理念と力、中国史を振り返って

小林哲雄さんというFBFと「世の中を動かすものは何か」でひとしきり議論になった。その議論の発端は例のウクライナ戦争だったのだが、その経緯は省く。



要するに小林さんは「世の中を動かすのには正当性が必要だ」と言い、私は「世を動かすのは力だ」と述べたのだが、私は小林さんの主張を否定はしない。「正当性」とは言い得て妙だ。



何が世の中を動かすかは歴史を振り返るしか判断のしようがないのであり、私がそこそこあれこれ言えるのは中国史だけだ。その中国史を俯瞰して言えるのは、「時代を動かしたものは説得力を持つ正当性を携えた力だ」という事だ。



中国史で「正当性」というと、「周王朝」と「孔子」になる。しかし実際の歴史的事実を述べれば、周王朝が実権を握っていた年月はごく短く、すぐに諸侯が覇権を争う春秋戦国時代に突入した。春秋と戦国はどう分けるかというと、大雑把に言えば「諸侯が覇権を争ったが一応周王朝を正統王朝としてその権威を認めていた時代」が春秋時代であり、「周が全く一つの小さな諸侯に過ぎなくなった」時代が戦国時代である。春秋時代には諸侯は一応周王の顔を立てて「公」を称したが、戦国時代になると皆それぞれ勝手に「王」と称した。



孔子に到っては更に惨めで、彼は自分の政治論を各国に説いて廻ったが受け入れる国はなく、結局故郷に帰って私塾を開いた。その弟子があちこちで仕官したのだが、どの諸侯も孔子の教えに感銘は受けたものの現実的な政治理念とは受け取れなかった。これは丁度今の日本で「憲法第9条があって戦争は放棄した」という主張と「そうは言っても周りは敵だらけで軍隊なけりゃどうしようもないでしょ」という議論にある意味よく似ている。戦国時代にあっては何処の国も周り中敵だらけだったので、崇高な徳目は二の次だった。諸侯は「富国強兵策」を求めたのであって、孔子の高尚な教えは必要とされなかった。

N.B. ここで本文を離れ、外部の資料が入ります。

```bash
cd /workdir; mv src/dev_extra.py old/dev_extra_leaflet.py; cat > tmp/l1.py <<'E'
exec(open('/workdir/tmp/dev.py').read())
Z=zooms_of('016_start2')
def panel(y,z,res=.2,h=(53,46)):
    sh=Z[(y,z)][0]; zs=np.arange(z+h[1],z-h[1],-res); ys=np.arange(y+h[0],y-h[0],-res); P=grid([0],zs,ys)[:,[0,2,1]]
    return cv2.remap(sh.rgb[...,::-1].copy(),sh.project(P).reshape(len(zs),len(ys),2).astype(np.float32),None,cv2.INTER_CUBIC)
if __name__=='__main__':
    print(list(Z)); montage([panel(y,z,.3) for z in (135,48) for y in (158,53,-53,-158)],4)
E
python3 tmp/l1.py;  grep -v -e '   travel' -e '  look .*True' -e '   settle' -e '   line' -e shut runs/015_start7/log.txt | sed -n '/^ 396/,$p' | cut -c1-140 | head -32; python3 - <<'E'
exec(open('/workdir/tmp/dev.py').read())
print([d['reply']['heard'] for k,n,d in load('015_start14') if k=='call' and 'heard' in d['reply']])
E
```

しかしながら、実際はパッとしなかった周王朝とか孔子が主張したことは、その後の中国史に於いて長く重要な理念になった。国が千々に乱れ、お互いに相争う時はまずは武力なのだが、そもそも「中国を統一しなければならぬ」という概念そのものはまさに周王朝に始まっている。また中国を支配するものは天がこれを定める、と言う概念も周に始まった。



周が滅ぼした王朝は商(後の歴史では殷)だ。周は商を滅ぼして国を建てたのだから、当然今に残る勝者の歴史では商、特にその最後の紂王は極悪非道であったことになっている。周は「商は天命を受けて中国を支配したが、紂王が天に背いた為中国の支配権を失ったのだ」と主張した。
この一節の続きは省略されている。